Studying mice, the researchers found the drug prevented what’s known as graft-versus-host disease, a debilitating, sometimes lethal condition that develops when transplanted stem cells attack the body’s own organs or tissues.
About half of patients receiving donor stem cells develop graft-versus-host disease, which can linger for months or years after their transplants. In some cases, patients die not from their cancer but from the complication itself. Current treatments are not effective.
Graft-vs-host disease
In past work, this research team defined the role of molecules called JAK1/2 kinases and their signaling pathways in immune cell activation and graft-vs-host disease. In the new study, published in the journal Leukemia, these same researchers evaluated ruxolitinib and baricitinib, and found baricitinib to be the superior of the two drugs in reducing and preventing graft-versus-host-disease in mice. Both drugs belong to a class of pharmaceuticals called JAK inhibitors that are known for dialing down inflammation.
The drug appears to stop graft-versus-host disease by simply keeping the donor T cells circulating in the bloodstream, away from vital organs.
“Transplanted donor stem cells—and more specifically, the T cells in the donor stem cell product—are particularly good at fighting off leukemia, but these cells can go haywire, unfortunately, and attack the patient’s healthy tissues, causing graft-versus-host disease,” says senior author John F. DiPersio, professor of medicine in oncology at the Washington University School of Medicine in St. Louis. “The typical ways we can reduce the effects of the disease also tend to weaken the T cells’ ability to attack the cancer. We’re looking for a treatment strategy that stops the disease without shutting down T cells’ assault on the cancer.”

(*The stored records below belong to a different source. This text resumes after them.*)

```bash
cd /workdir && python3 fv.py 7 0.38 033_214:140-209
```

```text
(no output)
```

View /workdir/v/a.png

Surprisingly, baricitinib did more than shut down graft-versus-host disease. It actually boosted the ability of the donor T cells to fight the cancer.
“We don’t know yet exactly how this happens, but we’re working to understand it,” says first author Jaebok Choi, an assistant professor of medicine. “We think at least part of the explanation is the drug strips the leukemia cells of their immune defenses, making them more vulnerable to attack by the donor T cells. At the same time, the drug also stops the donor T cells from being able to make their way to important healthy tissues, such as the skin, liver, and gastrointestinal tract, where they often do the most damage.”

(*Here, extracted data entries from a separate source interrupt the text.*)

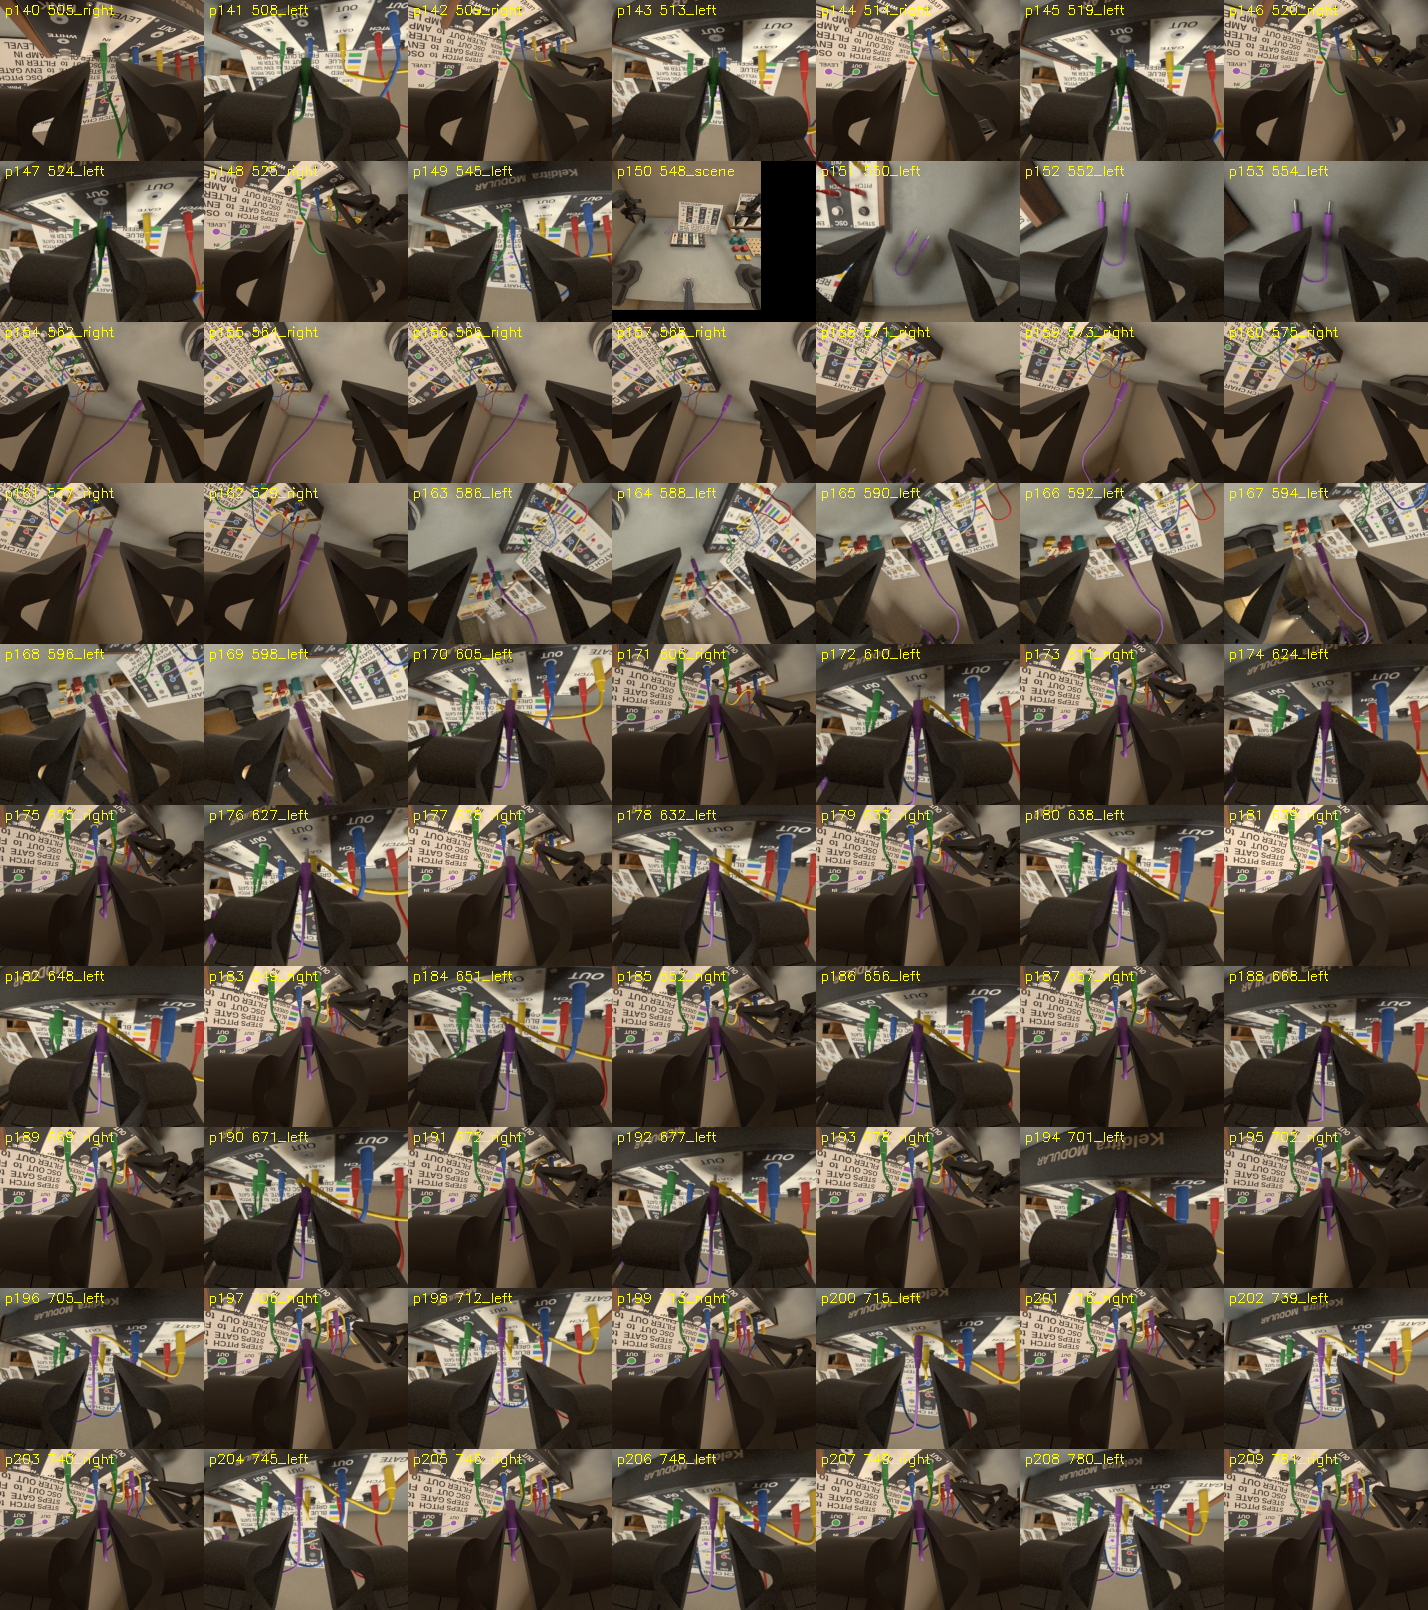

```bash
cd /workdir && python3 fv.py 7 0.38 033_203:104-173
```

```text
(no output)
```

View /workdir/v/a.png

In other words, the drug appears to stop graft-versus-host disease by simply keeping the donor T cells circulating in the bloodstream, away from vital organs. Simultaneously, the drug makes the leukemia cells more vulnerable to immune attack from the donor T cells, which are now mostly confined to the bloodstream, where the cancer is.

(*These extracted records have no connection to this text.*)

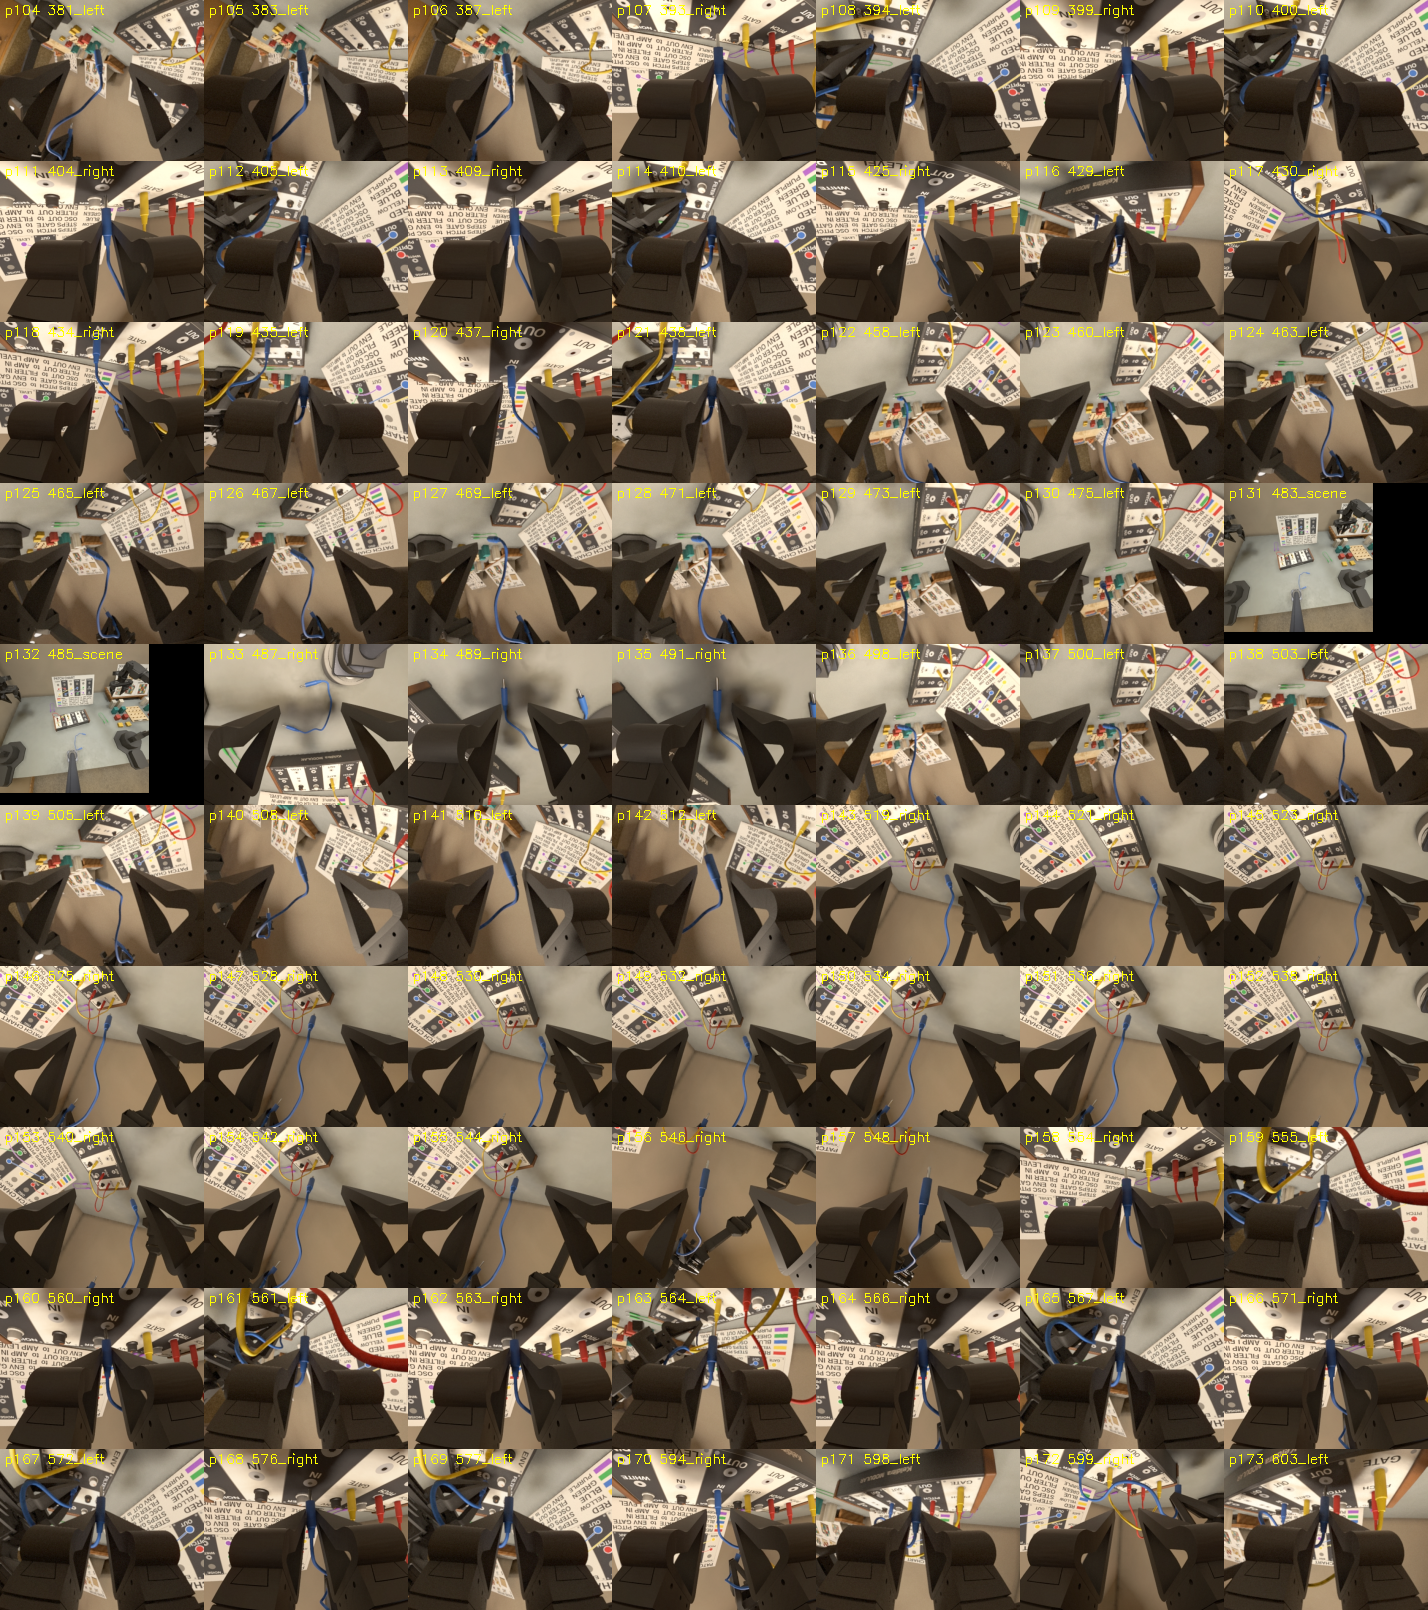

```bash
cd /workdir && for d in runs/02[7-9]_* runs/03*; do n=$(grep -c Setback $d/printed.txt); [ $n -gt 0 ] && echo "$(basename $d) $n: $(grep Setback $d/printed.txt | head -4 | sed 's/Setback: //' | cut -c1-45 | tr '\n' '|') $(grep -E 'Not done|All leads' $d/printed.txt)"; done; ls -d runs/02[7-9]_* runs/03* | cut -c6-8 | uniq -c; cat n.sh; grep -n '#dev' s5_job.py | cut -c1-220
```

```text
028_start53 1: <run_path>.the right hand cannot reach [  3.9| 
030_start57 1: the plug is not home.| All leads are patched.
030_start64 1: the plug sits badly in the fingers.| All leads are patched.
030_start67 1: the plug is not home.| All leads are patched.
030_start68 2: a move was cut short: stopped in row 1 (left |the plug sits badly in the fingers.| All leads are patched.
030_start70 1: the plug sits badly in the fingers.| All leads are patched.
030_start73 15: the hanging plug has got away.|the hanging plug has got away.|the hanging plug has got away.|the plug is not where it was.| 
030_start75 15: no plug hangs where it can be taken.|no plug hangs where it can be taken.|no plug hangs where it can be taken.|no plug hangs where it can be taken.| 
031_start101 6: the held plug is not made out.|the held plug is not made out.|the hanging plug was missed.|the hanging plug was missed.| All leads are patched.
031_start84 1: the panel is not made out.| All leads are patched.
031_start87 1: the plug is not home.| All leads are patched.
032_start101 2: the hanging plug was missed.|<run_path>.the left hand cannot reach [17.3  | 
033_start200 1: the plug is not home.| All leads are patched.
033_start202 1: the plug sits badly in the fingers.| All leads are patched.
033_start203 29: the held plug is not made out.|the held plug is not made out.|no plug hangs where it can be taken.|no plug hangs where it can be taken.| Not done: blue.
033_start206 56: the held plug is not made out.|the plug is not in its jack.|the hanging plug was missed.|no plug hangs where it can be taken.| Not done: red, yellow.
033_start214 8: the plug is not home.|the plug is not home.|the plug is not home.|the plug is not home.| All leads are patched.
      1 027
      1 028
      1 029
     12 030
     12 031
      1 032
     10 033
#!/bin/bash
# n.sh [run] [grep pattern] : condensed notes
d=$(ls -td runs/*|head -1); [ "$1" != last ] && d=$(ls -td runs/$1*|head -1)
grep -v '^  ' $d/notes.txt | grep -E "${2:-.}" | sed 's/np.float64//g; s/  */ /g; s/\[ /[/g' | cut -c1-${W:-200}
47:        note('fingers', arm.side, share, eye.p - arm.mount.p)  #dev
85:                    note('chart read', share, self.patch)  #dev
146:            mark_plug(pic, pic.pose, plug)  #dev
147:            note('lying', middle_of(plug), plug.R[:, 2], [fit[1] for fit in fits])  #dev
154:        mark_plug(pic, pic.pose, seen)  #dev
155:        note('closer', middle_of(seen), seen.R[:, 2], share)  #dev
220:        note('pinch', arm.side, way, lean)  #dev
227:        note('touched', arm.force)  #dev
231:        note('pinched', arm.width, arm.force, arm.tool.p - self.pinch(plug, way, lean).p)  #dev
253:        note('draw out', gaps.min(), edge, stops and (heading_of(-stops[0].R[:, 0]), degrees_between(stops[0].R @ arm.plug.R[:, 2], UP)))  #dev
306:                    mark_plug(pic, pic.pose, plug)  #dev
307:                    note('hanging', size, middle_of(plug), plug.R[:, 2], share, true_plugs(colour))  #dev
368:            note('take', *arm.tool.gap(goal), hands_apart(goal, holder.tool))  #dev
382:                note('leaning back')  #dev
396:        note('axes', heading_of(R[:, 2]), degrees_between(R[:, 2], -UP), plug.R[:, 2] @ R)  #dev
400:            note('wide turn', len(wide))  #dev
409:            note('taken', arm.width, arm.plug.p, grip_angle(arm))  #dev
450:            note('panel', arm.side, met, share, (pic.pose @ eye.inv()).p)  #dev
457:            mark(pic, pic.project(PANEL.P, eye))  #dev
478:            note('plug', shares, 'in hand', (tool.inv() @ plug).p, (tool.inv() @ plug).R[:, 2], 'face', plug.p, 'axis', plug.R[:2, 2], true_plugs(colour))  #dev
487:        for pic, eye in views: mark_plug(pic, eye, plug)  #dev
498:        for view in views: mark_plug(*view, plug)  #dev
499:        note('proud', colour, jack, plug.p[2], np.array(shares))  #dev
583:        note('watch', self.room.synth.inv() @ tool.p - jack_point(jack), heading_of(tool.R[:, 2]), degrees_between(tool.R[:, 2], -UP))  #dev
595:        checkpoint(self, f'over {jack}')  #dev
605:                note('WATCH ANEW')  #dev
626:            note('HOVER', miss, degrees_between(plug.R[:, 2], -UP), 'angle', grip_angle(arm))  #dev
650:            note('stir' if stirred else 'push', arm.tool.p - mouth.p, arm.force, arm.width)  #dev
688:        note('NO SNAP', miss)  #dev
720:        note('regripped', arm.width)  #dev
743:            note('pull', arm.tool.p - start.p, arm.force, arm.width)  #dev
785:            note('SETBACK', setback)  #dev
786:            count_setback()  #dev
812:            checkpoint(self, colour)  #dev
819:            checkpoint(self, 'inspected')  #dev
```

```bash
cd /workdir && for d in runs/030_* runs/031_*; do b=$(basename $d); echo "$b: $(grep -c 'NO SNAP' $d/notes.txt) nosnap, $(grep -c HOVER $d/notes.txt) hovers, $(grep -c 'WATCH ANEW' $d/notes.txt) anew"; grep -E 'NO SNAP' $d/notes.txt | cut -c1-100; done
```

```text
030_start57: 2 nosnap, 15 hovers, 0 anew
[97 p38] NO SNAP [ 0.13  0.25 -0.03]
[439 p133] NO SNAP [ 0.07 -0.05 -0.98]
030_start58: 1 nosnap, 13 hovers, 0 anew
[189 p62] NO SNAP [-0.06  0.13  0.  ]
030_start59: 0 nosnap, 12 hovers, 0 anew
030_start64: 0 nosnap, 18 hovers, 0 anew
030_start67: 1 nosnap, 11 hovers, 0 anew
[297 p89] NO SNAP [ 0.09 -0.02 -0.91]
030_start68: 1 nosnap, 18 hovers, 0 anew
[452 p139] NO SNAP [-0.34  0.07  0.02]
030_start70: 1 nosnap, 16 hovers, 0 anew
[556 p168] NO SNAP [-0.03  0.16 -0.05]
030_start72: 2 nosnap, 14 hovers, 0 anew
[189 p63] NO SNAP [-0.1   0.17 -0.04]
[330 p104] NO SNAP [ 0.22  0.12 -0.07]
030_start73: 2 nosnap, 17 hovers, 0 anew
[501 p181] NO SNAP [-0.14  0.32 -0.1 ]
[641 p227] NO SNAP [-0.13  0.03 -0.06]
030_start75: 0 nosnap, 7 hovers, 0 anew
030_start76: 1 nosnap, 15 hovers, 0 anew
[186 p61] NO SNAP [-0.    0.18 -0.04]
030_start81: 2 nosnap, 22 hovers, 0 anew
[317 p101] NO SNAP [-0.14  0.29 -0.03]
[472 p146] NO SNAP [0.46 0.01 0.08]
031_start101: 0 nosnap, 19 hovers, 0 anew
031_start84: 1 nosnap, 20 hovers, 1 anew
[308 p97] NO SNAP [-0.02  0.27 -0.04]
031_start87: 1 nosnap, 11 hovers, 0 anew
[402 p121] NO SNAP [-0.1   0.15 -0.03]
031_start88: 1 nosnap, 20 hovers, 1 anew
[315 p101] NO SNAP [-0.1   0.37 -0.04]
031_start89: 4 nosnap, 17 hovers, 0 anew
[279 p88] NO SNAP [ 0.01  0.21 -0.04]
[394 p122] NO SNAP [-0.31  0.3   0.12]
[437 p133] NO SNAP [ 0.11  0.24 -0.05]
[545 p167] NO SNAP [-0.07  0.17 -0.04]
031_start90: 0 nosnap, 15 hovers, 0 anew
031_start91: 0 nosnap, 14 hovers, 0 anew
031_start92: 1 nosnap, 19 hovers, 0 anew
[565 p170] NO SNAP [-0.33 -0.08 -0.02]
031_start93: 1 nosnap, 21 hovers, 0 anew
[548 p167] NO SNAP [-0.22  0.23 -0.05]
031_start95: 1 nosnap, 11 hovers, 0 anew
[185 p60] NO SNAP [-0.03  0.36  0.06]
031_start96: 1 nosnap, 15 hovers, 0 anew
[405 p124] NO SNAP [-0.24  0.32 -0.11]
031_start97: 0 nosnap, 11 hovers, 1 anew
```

The drug also appeared to boost levels of specific immune cells that put the brakes on a runaway immune response that can make graft-versus-host disease worse. These apparently independent effects are specific to baricitinib and may explain why other JAK inhibitors did not work as well, according to DiPersio, who is also deputy director of Siteman Cancer Center at Barnes-Jewish Hospital and Washington University School of Medicine.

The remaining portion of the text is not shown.